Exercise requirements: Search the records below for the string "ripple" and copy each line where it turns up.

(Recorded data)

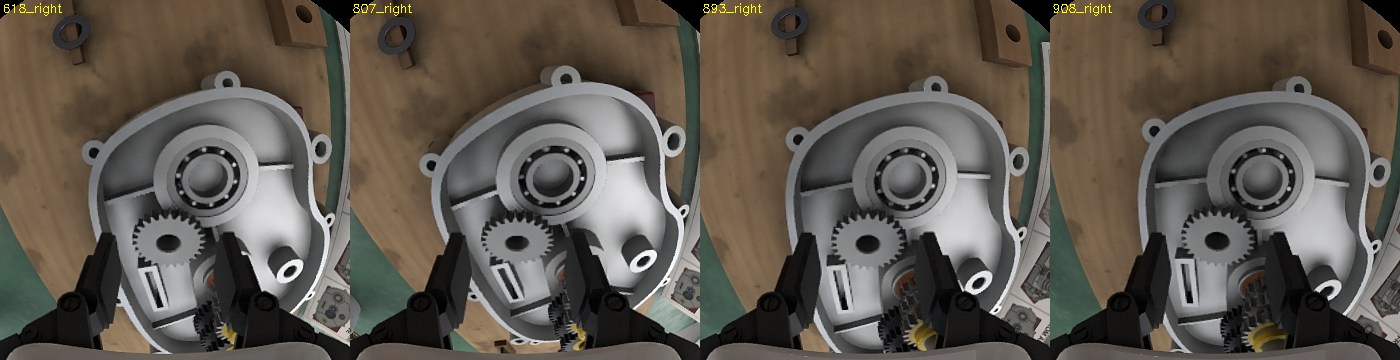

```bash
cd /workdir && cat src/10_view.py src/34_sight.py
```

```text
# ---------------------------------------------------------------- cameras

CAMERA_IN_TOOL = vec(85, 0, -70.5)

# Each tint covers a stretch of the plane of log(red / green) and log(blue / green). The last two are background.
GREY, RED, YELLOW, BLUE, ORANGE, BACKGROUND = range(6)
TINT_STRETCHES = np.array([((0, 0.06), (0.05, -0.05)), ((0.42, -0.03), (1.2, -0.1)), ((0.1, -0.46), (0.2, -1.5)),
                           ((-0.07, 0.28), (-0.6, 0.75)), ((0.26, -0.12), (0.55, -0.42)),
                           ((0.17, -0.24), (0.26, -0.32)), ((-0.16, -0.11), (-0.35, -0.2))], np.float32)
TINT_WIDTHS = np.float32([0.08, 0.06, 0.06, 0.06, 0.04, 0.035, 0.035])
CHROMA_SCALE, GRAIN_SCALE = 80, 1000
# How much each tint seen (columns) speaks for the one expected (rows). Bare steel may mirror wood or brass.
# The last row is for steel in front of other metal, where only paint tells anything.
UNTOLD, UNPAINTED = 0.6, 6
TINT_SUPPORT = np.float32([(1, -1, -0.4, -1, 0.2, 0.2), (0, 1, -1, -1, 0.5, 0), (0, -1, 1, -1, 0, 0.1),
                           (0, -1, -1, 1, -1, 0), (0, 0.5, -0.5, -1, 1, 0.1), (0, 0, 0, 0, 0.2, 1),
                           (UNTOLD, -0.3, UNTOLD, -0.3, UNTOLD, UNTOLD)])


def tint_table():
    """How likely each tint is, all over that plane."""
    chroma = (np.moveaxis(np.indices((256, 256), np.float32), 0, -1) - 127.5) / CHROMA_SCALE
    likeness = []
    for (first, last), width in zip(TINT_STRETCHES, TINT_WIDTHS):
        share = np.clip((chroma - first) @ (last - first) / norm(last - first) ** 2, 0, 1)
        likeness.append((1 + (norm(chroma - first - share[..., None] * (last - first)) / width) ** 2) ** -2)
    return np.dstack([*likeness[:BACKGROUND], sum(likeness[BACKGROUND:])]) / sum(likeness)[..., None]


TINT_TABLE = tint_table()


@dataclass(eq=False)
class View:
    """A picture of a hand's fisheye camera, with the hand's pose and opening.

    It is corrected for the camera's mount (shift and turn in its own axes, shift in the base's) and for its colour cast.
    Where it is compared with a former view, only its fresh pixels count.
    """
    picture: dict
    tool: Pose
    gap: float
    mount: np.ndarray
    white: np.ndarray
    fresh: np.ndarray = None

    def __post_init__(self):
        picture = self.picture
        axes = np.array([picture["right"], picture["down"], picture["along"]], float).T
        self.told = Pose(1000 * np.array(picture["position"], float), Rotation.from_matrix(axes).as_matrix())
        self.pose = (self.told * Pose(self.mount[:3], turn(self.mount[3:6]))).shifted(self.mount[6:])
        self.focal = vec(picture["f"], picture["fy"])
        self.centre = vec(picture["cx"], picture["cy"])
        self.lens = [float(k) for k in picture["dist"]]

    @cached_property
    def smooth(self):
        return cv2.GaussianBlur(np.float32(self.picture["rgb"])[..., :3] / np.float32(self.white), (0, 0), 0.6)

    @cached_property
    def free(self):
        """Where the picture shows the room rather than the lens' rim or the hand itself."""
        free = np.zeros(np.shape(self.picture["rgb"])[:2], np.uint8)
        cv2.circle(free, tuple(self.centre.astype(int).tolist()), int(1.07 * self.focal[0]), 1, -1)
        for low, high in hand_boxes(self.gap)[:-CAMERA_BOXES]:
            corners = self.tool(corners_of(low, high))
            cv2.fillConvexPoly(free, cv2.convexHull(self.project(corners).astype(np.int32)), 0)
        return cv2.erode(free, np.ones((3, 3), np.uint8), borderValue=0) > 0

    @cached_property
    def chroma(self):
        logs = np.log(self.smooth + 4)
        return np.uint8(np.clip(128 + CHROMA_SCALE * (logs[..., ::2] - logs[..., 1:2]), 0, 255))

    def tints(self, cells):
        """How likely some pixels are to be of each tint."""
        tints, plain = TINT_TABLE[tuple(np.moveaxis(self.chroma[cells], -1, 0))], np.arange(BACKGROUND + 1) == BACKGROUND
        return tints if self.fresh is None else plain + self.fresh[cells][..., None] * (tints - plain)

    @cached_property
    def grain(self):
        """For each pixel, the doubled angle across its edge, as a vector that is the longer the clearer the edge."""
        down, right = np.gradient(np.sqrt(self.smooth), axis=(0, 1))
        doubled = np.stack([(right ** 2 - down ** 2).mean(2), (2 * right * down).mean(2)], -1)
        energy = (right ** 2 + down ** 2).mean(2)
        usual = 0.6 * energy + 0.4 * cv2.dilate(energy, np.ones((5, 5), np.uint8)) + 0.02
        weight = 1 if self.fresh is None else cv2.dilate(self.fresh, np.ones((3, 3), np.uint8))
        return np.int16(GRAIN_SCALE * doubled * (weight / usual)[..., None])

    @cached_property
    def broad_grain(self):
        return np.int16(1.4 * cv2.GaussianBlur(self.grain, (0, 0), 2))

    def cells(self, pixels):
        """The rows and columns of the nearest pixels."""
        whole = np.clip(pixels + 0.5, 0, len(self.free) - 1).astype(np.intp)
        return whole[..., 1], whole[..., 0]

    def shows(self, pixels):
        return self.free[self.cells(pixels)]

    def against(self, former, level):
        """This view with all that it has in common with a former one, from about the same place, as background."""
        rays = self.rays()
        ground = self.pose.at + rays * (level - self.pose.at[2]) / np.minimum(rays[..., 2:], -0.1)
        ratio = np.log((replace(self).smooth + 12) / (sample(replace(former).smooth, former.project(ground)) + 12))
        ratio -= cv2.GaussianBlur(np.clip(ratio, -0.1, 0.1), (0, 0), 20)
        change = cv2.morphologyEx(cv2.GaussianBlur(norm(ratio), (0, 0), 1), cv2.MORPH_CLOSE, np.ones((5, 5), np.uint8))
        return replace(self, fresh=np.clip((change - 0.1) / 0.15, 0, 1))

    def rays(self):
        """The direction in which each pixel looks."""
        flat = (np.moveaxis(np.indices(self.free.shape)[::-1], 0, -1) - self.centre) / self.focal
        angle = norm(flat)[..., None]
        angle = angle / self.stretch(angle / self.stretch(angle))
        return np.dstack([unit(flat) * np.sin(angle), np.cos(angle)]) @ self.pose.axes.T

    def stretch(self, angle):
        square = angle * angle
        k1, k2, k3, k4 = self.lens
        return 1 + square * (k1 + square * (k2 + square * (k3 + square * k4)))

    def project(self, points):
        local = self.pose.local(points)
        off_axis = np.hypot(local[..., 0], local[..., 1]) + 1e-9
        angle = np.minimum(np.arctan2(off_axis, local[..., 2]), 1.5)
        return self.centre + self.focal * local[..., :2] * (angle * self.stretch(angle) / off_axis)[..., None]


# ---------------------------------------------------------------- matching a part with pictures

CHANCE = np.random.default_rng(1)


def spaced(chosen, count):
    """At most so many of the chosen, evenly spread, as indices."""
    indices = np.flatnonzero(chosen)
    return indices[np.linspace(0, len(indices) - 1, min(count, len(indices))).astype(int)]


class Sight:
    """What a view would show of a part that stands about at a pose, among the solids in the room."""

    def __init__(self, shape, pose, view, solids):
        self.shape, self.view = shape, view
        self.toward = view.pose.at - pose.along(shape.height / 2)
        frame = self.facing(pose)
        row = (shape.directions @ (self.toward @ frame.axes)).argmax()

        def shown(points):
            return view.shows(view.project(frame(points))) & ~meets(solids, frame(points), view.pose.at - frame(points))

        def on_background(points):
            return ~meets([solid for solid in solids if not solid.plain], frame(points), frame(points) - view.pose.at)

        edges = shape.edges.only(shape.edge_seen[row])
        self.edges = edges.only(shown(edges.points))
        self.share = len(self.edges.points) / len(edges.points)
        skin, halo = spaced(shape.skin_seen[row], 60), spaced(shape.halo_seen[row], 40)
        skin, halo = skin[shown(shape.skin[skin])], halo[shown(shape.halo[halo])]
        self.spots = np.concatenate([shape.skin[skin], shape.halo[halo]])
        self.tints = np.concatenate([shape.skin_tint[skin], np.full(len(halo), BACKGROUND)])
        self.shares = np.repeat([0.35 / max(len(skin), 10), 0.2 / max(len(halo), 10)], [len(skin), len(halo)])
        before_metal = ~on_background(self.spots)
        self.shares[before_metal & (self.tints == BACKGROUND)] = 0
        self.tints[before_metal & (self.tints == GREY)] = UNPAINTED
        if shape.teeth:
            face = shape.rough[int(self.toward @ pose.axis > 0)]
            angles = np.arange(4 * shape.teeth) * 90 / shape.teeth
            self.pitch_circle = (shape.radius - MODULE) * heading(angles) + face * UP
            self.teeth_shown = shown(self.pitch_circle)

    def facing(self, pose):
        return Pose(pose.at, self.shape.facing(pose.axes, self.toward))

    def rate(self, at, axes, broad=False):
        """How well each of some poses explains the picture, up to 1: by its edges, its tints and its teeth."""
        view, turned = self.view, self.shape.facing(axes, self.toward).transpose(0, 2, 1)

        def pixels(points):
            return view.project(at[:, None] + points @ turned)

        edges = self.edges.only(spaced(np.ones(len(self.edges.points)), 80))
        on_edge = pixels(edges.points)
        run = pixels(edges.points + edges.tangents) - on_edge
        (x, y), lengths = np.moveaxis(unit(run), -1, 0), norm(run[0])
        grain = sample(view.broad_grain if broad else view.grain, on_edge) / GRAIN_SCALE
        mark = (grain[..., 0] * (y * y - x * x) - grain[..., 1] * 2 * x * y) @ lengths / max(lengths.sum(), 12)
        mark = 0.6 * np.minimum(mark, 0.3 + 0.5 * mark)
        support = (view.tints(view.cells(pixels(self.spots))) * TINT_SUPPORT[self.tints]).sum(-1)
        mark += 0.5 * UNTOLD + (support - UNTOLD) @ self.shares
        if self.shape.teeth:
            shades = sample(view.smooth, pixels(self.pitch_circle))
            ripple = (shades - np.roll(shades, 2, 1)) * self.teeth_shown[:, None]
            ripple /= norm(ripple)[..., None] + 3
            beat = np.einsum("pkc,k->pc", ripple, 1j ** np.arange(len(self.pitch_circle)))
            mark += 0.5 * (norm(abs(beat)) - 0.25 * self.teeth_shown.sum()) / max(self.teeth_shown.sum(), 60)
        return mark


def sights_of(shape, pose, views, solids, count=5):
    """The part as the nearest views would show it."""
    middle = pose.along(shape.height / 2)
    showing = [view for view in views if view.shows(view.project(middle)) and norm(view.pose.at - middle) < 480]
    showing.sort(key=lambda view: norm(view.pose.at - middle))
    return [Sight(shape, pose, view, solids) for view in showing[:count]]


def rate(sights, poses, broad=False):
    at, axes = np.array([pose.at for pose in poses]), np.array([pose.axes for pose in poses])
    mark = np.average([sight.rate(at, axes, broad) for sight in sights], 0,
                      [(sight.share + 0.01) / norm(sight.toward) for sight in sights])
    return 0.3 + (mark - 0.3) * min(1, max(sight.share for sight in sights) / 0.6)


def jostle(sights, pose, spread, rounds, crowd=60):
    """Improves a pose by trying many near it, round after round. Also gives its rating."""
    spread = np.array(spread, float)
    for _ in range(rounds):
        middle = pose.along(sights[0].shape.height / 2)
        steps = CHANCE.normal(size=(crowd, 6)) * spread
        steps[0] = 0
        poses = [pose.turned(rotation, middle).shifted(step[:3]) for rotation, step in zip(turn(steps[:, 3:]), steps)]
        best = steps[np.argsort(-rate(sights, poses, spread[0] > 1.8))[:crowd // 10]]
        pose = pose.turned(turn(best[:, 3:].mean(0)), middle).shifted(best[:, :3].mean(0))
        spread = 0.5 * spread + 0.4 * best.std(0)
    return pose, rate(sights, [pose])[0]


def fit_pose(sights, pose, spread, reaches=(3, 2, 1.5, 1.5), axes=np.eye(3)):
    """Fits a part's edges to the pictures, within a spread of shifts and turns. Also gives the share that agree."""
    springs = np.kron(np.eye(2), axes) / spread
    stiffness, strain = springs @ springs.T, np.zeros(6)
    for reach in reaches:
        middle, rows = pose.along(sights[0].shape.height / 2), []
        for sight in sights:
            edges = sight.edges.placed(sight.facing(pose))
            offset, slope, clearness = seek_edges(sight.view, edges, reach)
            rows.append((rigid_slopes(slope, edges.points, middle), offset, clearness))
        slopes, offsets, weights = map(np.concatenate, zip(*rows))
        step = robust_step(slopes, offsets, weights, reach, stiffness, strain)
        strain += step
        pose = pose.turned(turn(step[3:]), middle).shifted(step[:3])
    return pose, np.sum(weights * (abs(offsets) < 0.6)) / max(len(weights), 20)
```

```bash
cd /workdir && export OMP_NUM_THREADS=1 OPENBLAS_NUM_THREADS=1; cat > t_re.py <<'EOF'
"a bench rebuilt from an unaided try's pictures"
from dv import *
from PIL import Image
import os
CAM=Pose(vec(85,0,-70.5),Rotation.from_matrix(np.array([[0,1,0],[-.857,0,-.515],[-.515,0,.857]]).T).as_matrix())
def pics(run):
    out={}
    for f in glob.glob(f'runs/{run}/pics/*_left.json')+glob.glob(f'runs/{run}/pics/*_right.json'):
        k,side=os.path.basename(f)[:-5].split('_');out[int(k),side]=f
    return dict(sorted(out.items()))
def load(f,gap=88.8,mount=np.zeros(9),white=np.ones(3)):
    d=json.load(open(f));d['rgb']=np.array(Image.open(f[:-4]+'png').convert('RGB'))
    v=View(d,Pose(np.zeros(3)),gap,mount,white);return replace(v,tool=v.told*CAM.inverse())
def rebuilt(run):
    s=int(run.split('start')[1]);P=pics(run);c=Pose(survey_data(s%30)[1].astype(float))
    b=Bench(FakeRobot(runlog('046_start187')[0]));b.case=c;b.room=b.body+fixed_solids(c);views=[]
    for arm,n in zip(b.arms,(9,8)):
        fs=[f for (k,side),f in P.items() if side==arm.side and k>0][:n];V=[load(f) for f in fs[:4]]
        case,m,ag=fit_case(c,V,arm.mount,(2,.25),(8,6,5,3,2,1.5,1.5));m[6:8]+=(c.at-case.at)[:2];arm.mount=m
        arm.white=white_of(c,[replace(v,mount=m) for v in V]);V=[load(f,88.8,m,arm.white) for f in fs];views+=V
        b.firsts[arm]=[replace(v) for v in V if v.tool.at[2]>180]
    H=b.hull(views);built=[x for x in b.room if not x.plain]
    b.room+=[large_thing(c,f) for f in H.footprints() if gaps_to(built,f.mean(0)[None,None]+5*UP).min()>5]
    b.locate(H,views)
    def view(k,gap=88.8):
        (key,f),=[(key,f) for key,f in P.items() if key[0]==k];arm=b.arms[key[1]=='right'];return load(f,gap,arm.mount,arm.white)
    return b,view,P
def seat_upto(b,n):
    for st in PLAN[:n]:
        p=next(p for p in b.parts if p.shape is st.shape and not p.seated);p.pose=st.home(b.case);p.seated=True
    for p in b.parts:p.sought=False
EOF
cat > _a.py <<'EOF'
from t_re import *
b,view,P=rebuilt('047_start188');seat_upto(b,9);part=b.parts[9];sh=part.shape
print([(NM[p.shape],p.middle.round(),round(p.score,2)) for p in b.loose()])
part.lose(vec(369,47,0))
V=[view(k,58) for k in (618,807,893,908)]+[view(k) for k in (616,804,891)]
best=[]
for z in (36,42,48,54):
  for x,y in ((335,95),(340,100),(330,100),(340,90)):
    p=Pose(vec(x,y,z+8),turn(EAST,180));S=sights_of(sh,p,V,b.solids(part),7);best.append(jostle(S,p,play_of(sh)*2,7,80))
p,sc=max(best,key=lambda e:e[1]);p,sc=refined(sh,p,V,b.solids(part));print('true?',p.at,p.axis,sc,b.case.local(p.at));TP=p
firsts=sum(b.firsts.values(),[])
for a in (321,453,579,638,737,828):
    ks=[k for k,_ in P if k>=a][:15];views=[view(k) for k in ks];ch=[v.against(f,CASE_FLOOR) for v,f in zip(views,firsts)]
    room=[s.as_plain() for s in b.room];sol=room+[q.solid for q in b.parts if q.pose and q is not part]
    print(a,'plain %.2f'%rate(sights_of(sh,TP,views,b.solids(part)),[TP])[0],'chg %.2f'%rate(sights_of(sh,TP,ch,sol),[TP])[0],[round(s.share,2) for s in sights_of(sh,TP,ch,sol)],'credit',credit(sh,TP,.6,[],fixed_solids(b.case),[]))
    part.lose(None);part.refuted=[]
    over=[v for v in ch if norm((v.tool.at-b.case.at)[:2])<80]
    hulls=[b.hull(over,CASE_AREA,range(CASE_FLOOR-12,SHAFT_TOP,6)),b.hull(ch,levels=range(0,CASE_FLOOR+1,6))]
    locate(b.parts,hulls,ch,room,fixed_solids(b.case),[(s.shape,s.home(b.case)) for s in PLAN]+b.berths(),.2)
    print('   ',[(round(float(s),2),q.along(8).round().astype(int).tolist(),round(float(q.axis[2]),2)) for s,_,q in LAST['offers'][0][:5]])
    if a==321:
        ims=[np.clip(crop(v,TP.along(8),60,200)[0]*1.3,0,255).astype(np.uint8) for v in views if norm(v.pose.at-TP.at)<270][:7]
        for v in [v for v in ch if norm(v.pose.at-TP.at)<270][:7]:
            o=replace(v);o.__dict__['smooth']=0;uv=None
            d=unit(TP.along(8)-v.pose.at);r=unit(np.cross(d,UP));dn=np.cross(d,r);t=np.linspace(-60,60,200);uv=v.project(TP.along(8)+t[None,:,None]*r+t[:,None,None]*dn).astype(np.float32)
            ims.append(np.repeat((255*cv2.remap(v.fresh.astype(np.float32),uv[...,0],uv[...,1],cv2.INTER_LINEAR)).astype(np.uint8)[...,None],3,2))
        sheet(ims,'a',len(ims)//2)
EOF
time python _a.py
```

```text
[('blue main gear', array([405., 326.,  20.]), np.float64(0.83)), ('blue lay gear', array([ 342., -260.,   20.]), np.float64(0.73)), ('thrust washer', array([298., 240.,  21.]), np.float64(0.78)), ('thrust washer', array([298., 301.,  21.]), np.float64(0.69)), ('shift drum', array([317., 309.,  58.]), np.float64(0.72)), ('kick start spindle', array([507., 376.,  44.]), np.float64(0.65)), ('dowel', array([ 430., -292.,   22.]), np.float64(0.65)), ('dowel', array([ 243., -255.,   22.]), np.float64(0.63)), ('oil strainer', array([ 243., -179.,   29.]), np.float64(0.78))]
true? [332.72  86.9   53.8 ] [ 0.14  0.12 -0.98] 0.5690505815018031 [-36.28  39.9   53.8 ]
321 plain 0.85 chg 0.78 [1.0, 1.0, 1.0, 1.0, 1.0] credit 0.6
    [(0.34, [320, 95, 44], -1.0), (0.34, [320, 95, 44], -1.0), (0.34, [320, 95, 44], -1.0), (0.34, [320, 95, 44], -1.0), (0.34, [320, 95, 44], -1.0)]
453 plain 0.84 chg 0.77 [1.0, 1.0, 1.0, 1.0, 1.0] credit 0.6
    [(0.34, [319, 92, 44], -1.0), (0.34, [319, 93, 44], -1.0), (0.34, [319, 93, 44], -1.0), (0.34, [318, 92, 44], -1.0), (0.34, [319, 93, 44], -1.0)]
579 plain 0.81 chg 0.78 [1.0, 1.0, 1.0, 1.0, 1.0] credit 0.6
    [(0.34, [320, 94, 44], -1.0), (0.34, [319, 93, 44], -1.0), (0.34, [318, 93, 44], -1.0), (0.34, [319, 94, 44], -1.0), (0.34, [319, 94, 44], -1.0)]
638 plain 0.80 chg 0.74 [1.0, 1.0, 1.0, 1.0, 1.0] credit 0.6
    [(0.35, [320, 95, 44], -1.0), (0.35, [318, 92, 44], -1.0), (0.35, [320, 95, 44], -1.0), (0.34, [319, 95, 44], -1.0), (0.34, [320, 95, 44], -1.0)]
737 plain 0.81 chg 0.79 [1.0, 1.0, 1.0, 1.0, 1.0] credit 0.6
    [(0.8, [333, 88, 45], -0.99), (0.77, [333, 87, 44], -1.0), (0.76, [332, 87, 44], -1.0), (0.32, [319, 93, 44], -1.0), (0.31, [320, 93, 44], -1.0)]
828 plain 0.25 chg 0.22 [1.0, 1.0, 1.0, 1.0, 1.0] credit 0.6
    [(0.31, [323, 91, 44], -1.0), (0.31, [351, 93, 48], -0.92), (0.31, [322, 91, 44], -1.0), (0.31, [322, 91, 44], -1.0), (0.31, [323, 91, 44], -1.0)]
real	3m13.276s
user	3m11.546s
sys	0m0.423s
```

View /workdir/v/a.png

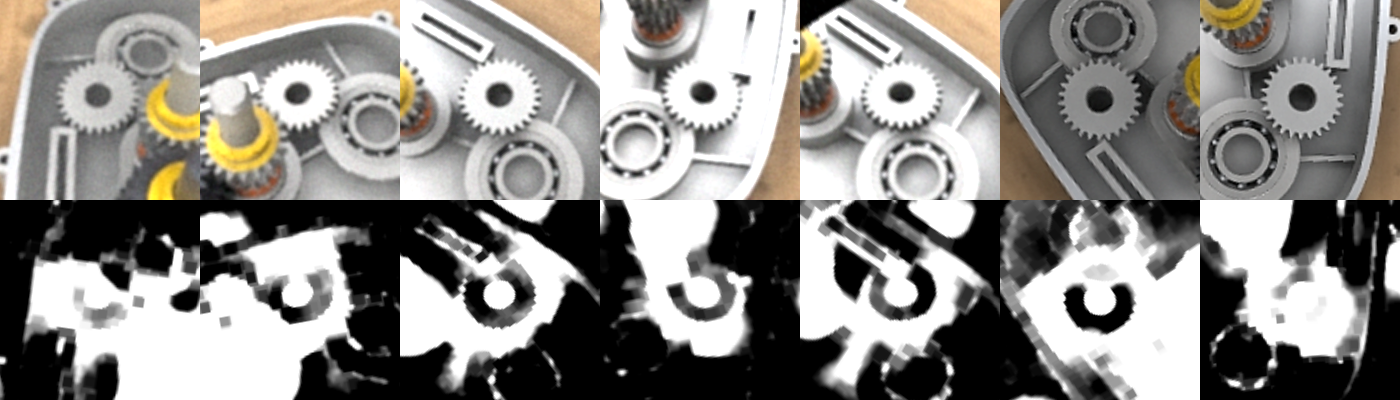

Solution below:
            ripple = (shades - np.roll(shades, 2, 1)) * self.teeth_shown[:, None]
            ripple /= norm(ripple)[..., None] + 3
            beat = np.einsum("pkc,k->pc", ripple, 1j ** np.arange(len(self.pitch_circle)))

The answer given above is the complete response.